Dihubungi terpisah, Kepala Satuan Polisi Pamong Praja (Satpol PP) DIY Noviar Rahmad mengatakan telah menyiapkan enam tim yang akan ditugaskan mengawasi pelaksanaan pengetatan kegiatan masyarakat. Keenam tim itu mempunyai tugas masing-masing, mulai dari mengawasi perkantoran, restoran, kafe, hingga pusat perbelanjaan. Dalam pengawasan tersebut, Satpol PP DIY bakal didukung juga oleh petugas dari TNI dan Polri.
Lebih lanjut, Noviar menjelaskan, dalam tahap awal pelaksanaan pengetatan kegiatan masyarakat, pihaknya masih akan memfokuskan pada sosialiasasi peraturan. Apabila ada perkantoran, restoran, atau kafe yang melanggar jam operasional maupun protokol kesehatan, hanya akan diberi sosialisasi tentang kebijakan pengetatan kegiatan tersebut.
”Kalau besok harinya kami datangi lagi masih tidak dilaksanakan, akan kami beri surat pernyataan. Kalau besoknya lagi masih ada pelanggaran, akan ada penyegelan atau penutupan operasional sementara selama 3 x 24 jam,” ujar Noviar.
Noviar mengharapkan agar masyarakat mau menahan diri bepergian dari rumah untuk sementara waktu. Kebijakan pengetatan dikeluarkan demi menekan laju penularan Covid-19 yang menjadi kepentingan semua pihak. Kemauan masyarakat beraktivitas dari rumah punya andil besar terhadap hal tersebut.
”Walau kami sudah bertindak tegas, masih banyak masyarakat yang keluar rumah dan berkerumun, potensi penularan masih tinggi. Kalau dari masyarakatnya tidak sadar, penurunan angka positif (Covid-19) tidak akan terjadi,” kata Noviar.
Noviar tak memungkiri tingkat pelanggaran protokol kesehatan masih tinggi di DIY. Dalam kurun waktu 1-8 Januari 2021 sudah ada hampir 6.000 orang pelanggar protokol kesehatan dari operasi yustisi yang dilakukan.

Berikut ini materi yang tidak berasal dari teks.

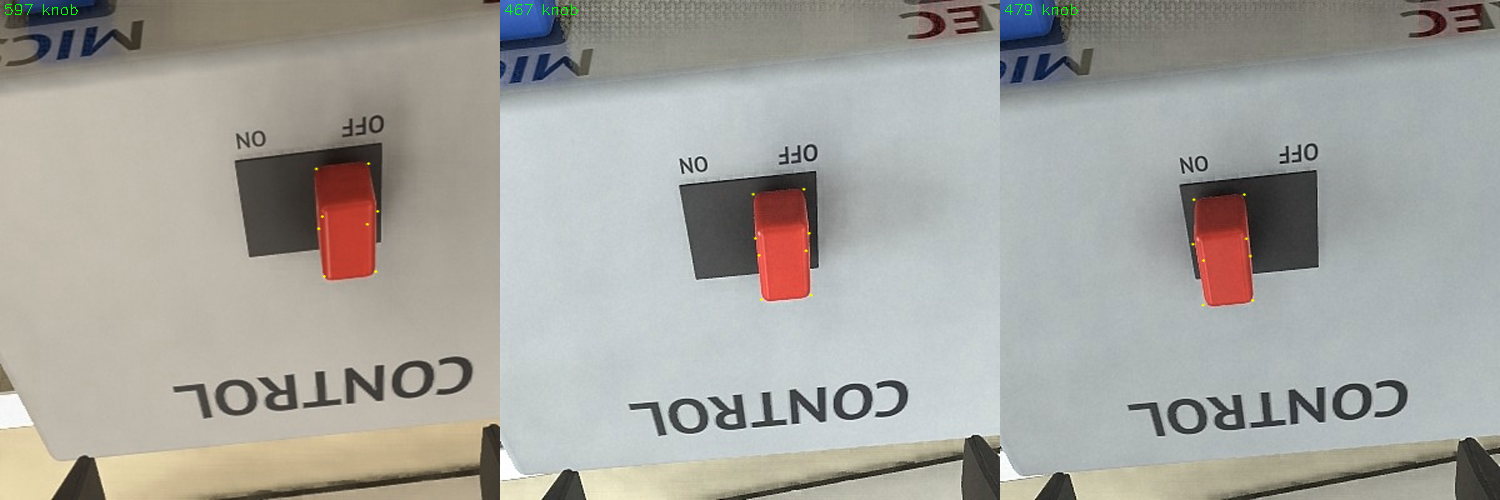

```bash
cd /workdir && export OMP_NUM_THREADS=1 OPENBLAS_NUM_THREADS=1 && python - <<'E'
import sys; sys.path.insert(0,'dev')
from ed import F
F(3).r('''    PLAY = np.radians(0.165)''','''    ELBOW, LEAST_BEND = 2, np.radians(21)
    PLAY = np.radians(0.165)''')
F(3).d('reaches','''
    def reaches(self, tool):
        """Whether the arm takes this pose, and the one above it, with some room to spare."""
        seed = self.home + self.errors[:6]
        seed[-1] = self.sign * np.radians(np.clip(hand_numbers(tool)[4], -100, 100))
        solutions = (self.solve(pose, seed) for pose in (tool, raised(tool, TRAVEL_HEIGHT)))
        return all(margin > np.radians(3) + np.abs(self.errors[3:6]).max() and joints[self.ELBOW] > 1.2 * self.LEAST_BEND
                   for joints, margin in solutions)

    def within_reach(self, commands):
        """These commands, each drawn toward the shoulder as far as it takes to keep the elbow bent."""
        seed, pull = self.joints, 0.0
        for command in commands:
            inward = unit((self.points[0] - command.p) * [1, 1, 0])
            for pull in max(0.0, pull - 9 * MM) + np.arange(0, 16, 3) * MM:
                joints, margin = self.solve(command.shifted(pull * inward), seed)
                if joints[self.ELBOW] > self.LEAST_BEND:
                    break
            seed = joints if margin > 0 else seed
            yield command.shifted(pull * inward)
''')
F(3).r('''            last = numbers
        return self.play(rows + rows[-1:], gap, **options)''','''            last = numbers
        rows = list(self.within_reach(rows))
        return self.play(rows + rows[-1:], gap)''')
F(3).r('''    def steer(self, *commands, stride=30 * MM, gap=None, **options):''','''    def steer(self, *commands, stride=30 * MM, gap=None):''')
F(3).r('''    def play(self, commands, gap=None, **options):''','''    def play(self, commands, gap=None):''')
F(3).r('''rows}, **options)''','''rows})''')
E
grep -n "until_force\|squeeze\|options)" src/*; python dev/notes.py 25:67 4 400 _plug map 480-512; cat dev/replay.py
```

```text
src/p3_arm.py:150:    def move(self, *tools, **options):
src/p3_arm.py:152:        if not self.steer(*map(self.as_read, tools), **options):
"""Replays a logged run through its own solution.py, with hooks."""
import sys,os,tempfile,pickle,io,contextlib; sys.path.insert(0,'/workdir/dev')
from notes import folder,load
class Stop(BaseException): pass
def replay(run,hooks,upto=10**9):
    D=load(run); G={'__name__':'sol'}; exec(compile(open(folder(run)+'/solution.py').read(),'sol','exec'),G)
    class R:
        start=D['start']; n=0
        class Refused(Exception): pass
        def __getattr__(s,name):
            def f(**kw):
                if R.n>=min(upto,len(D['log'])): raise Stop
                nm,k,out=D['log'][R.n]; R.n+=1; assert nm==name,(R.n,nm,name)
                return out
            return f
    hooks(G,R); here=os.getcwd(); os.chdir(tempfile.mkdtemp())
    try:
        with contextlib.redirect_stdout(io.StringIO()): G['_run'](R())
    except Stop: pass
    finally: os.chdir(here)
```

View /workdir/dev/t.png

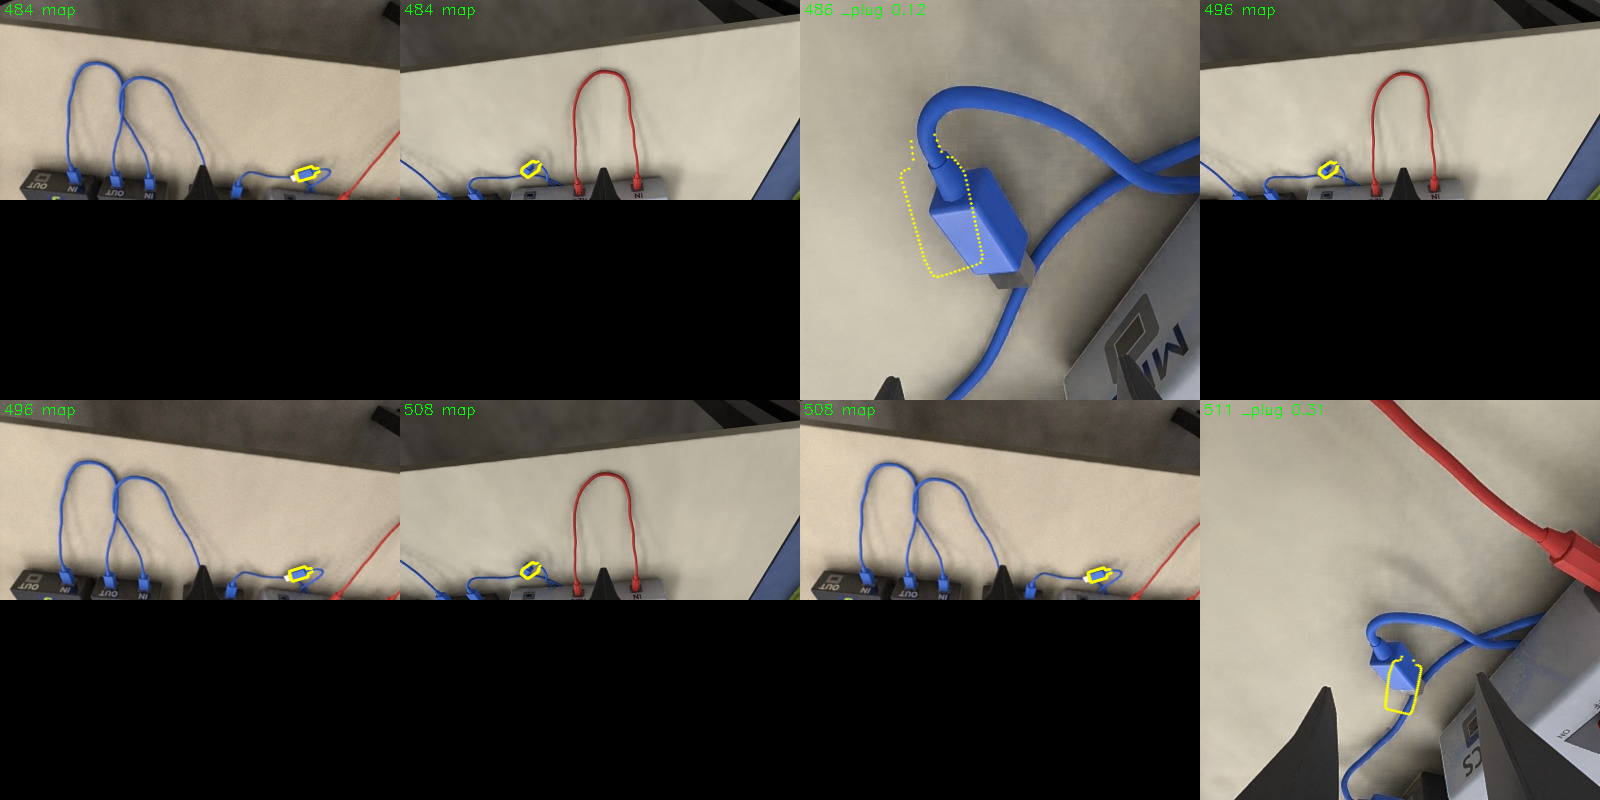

Tidak mengenakan masker dengan benar menjadi pelanggaran yang paling banyak ditemui. Kerumunan dan jam operasional yang melebihi aturan juga masih sering terjadi. Terdapat 3 kafe dan 1 warung makan di Kabupaten Sleman yang ditutup operasionalnya sementara waktu akibat melanggar protokol kesehatan sepanjang Januari ini.